Scorsese himself is an ardent laser disc fan. So he enthusiastically agreed when Voyager, a small company specializing in deluxe versions of notable movies, asked his help in creating a pair of special discs built around Taxi Driver and Raging Bull, Scorsese’s two most powerful collaborations with actor Robert De Niro. Thanks to the unique capabilities of the laser format, these are much more than excellent new video transfers of the movies. For one thing, Scorsese provides running commentary as the action unfolds on-screen. (His rapid-fire remarks are on an alternative audio track; via remote control, viewers can listen to either the original movie soundtrack or Scorsese’s commentary.)
Moreover, each of these two disc releases includes a section of ”supplementary material”: still-frame folios of storyboards, screenplay drafts, and production photographs that you can click through one frame at a time. (Still frames on these laser discs don’t yield the sort of snow-flecked, jumpy images you get with many VCRs; instead, they’re rock-steady and viewed on quality TV sets approach the clarity of 35-mm slides.) Together with the alternative audio tracks, these supplementary materials provide a terrifically entertaining audiovisual guided tour of two brilliant movies, brimming with insights into the exhilarations of moviemaking.
Taxi Driver, available for rental on cassette in a dim, smeary-looking version, is a different film on disc.
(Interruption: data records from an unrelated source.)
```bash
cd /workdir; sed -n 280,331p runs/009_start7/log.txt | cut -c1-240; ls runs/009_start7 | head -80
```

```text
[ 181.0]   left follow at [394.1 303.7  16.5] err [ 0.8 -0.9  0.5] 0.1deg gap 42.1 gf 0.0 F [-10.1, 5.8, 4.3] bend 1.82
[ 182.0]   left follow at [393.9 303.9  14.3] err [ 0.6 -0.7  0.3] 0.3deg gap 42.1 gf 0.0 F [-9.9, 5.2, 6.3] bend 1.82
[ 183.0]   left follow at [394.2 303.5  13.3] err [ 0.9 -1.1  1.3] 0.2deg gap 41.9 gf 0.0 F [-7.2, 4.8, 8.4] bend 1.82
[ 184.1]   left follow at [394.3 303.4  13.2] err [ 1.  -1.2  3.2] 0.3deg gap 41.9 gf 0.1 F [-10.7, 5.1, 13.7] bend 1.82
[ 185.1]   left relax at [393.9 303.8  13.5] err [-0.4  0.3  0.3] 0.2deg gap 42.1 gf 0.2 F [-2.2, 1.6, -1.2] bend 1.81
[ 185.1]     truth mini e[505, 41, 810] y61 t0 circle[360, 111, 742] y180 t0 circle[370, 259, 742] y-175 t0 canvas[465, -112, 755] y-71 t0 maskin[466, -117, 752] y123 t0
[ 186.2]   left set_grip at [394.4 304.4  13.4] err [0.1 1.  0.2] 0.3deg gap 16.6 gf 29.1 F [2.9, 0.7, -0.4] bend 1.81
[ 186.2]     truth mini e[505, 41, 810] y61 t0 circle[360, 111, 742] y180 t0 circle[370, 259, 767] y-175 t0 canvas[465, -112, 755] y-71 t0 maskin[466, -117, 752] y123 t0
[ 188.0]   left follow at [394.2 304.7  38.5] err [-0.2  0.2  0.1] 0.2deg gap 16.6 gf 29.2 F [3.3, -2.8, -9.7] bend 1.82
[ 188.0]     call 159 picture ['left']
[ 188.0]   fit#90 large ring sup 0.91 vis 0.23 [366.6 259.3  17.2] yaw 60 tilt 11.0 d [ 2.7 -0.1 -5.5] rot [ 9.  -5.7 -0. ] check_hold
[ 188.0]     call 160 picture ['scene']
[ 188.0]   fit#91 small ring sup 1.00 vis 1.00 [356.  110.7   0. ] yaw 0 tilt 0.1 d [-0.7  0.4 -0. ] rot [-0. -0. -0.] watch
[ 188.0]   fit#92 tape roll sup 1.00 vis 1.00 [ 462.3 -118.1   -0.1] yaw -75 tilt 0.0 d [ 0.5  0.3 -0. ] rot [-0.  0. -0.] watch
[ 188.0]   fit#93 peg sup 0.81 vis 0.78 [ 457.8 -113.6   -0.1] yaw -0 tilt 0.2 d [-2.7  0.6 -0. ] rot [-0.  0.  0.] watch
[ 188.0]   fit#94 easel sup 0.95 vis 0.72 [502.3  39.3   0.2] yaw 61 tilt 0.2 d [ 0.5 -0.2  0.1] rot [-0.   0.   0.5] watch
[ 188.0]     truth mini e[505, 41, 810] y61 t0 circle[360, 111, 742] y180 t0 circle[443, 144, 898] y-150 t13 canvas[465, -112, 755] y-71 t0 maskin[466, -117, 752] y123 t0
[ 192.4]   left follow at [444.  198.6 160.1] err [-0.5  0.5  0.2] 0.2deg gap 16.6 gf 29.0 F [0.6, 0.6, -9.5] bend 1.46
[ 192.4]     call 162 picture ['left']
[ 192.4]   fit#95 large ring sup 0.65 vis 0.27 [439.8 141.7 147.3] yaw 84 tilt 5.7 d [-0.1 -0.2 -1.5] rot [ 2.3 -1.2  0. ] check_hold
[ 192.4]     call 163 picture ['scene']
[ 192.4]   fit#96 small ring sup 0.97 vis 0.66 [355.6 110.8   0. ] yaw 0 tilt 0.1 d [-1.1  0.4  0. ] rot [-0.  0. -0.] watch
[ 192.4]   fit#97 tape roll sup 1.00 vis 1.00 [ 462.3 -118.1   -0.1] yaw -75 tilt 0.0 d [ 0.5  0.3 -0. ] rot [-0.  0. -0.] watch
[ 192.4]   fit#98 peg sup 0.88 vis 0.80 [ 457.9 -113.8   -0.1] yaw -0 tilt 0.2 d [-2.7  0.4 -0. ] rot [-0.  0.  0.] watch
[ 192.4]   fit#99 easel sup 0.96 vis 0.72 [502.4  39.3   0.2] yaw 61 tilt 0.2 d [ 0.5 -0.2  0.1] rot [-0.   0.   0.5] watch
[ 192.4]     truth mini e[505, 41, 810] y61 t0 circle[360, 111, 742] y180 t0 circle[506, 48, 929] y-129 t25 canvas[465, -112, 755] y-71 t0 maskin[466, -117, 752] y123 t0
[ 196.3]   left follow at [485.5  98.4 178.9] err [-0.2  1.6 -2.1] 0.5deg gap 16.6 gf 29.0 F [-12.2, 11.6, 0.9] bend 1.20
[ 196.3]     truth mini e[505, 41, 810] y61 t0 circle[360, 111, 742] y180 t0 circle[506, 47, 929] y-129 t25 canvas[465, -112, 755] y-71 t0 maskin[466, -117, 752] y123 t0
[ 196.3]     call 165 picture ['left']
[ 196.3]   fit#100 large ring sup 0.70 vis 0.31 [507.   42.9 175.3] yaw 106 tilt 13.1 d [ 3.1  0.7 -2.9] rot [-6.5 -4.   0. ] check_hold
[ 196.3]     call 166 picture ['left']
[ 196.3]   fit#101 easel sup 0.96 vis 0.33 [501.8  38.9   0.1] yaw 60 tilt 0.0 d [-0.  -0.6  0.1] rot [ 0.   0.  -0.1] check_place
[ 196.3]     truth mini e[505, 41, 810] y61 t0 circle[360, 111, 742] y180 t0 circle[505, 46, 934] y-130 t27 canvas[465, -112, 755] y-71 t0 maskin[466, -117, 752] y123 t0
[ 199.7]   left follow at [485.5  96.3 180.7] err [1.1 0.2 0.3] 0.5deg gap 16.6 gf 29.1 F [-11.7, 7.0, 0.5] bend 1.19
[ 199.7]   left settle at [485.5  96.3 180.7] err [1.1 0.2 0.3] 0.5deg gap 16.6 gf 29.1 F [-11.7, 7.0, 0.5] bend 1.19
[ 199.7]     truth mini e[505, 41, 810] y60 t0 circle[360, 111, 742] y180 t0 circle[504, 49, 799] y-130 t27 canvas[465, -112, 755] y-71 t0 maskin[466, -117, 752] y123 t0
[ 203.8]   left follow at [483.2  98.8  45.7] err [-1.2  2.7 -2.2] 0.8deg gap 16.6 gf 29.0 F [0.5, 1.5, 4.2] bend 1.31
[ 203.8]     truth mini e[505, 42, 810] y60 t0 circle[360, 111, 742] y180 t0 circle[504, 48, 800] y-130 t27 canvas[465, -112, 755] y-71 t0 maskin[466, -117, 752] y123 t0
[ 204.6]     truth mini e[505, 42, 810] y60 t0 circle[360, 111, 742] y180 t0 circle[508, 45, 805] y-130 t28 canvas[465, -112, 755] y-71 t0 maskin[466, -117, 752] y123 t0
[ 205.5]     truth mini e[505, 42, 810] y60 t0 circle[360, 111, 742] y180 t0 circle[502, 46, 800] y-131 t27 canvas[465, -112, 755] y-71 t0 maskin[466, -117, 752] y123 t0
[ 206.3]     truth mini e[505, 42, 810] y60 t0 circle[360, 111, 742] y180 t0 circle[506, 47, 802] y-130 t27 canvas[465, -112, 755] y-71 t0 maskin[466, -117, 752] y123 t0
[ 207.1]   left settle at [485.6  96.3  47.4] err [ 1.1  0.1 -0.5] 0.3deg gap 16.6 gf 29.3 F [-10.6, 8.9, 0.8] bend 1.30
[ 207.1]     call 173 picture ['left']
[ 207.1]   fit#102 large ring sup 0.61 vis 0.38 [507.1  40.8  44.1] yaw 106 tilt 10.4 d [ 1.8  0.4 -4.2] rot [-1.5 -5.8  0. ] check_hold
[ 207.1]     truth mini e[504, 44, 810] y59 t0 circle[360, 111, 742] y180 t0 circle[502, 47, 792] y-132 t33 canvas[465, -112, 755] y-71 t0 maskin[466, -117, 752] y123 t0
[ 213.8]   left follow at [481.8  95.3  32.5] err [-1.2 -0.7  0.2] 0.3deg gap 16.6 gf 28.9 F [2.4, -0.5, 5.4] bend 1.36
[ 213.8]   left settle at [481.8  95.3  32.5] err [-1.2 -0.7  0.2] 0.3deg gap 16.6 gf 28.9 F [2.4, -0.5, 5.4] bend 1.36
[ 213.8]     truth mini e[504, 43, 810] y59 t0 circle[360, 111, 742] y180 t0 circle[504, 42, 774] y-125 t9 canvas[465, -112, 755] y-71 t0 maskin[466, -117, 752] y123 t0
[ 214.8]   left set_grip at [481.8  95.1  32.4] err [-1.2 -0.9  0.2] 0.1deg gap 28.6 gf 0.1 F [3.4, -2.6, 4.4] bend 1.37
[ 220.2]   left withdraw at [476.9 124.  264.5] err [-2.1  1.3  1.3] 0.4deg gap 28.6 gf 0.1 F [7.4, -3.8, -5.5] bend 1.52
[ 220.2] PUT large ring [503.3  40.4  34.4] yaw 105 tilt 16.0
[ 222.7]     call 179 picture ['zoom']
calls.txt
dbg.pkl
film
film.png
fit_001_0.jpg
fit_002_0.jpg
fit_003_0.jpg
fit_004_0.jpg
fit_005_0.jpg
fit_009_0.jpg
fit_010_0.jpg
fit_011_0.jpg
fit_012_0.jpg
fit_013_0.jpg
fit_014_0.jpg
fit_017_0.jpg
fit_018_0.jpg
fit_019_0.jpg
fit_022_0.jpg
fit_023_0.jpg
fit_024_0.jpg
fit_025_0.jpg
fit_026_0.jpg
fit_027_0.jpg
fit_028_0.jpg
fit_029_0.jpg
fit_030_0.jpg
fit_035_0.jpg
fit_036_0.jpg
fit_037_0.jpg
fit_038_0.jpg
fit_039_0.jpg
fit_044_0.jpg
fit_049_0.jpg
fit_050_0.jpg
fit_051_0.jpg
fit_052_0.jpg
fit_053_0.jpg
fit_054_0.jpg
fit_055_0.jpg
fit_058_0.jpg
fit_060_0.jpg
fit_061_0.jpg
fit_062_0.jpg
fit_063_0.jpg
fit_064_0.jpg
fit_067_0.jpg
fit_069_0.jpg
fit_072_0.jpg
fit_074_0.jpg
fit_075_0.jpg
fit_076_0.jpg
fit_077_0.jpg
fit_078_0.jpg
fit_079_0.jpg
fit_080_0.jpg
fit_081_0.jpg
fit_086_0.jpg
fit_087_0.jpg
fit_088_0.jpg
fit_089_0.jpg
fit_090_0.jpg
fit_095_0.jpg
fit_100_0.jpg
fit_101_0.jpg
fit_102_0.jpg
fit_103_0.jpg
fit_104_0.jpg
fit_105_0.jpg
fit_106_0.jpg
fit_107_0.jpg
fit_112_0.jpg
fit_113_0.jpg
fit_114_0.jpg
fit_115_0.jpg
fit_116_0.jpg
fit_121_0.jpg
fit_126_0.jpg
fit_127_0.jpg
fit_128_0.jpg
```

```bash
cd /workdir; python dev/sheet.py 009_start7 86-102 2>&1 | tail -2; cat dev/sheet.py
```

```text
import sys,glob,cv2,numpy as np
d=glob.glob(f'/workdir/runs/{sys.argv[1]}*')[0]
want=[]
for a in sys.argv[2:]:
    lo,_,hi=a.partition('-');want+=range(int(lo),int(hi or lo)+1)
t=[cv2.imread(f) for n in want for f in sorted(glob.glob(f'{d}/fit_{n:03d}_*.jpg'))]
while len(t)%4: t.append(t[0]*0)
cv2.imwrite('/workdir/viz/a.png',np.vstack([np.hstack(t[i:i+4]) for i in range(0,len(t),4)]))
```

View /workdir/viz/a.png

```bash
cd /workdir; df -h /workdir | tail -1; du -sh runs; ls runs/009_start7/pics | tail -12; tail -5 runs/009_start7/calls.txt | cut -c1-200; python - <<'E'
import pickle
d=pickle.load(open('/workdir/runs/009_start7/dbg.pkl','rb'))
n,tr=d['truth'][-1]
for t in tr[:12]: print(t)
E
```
Director of photography Michael Chapman supervised Voyager’s transfer, and he imbues shot after shot with a vibrancy that is a revelation. Lurid greens and hot pinks beckon from the neon signs of New York’s Times Square. Rich, creamy yellows abound when Travis Bickle (De Niro) steers his Checker cab through the city’s scummy streets.
Taxi Driver‘s climactic shootout — so red with blood that the colors had to be toned down to avoid an X rating — remains scaldingly brutal. In his commentary, Scorsese seems unperturbed by the carnage, talking at a furious pace about the complex photographic process by which he drained color from shots to give them ”the look of a tabloid.” He clearly finds it easier to detail how he achieved this imagery than to consider its implications.
Examine Paul Schrader’s screenplay, the entirety of which follows the movie on disc in still-frame form, and Scorsese’s predilection for discussing form over content makes perfect sense: His contributions to Taxi Driver were chiefly visual. While he did allow dialogue changes — De Niro’s ”You talkin’ to me?” speech, for instance, was the actor’s improvisation — Scorsese treated the script’s structure as a sacrosanct blueprint. Even the storyboards he drew for the finale basically just translate Schrader’s descriptive prose. ”It had a truthfulness about it,” Scorsese says. ”What that truth is, I can’t verbalize.”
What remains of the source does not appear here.